Saying that $\delta(0) = 0$ is completely non-sensical since the Dirac delta function is not a function to begin with. When we physicists write $$\int \delta(x)f(x) \mathrm{d}x = f(0) \tag{1}$$ when that's all the "definition" of the delta "function" you actually need. Formally, the $\delta$ function is a tempered distribution, something that assigns numbers to test functions. The "integral notation" eq. (1) is just a mnemonic because in many respects this assignment "behaves like an integral", e.g. it obeys a variant of integration by parts. The formal definition of the delta "function" is just $f\mapsto \delta[f] = f(0)$ where you are already notationally prohibited from trying to feed a position like $x=0$ as $\delta(0)$ to it.

While it is true that one can represent the $\delta$ function as the limit of certain other functions (these are called nascent delta functions), this limit is not taken in the space of functions, but in the space of distributions, so the result is not a function. I do not have access to the specific article you are reading, but in general, manipulating the value of the delta function at specific points does not make any rigorous sense. As so often in physics, this does not necessarily mean the result obtained is wrong, but it should be proven by other means in order to trust it.

In addition to the correct mathematical interpretation appearing in the other answer by ACuriousMind, perhaps a good physically minded viewpoint is to observe that objects like $\delta(t)$ have always to be interpreted in the sense of the average value, using some smearing or averaging function (in QFT we use the same interpretation regarding field operators).

If you would like to know how $\delta(t)$ is made in a neighborhood of a point $t_0$, you should use a function $f$ concentrated in that neighborhood of $t_0$. The only information you may obtain is the integral $\int \delta(t)f(t) dt$. This way you see that the integral is non zero only if the neighborhood where $f$ does not vanish includes $t=0$, in this sense $\delta(t)$ is concentrated around $t=0$. A more precise shape of $\delta(t)$ is unaccessible.

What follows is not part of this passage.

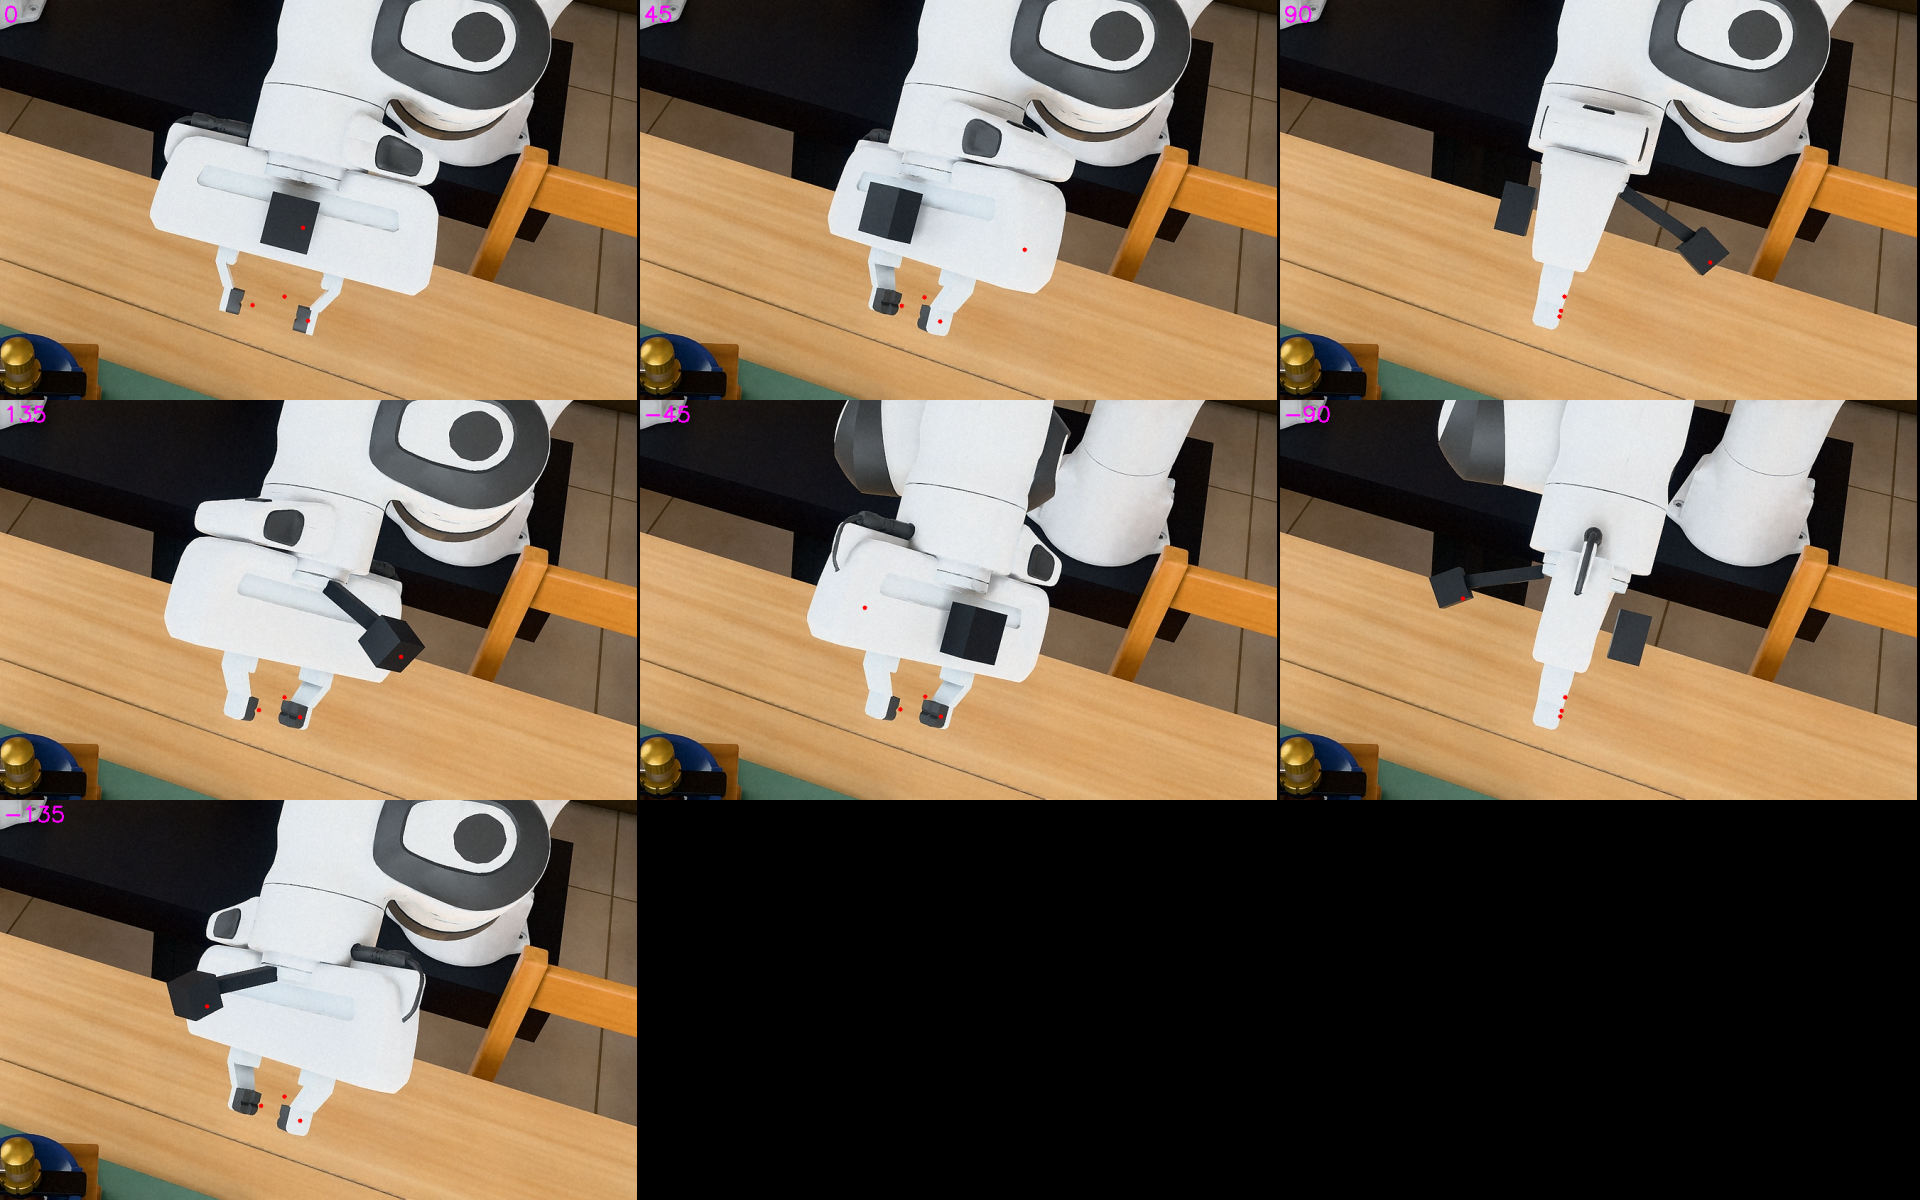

As a matter of fact this is the way several practical instruments work, computing some sort of average values around a precise (though directly unaccessible) value $t_0$.

The white noise correlation has to be interpreted within the same framework. To check the correlation you should use an averaging function $f(t,t')$ describing the sensibility of your instrument. What you can see/measure is $$\int \langle \zeta(t) \zeta(t^\prime )\rangle f(t,t') dtdt'$$ If the correlation is the white noise one, the integral vanishes as soon as $f(t,t) = 0$.

Adopting this approach, every question regarding the locally precise shape of $\delta$ is meaningless.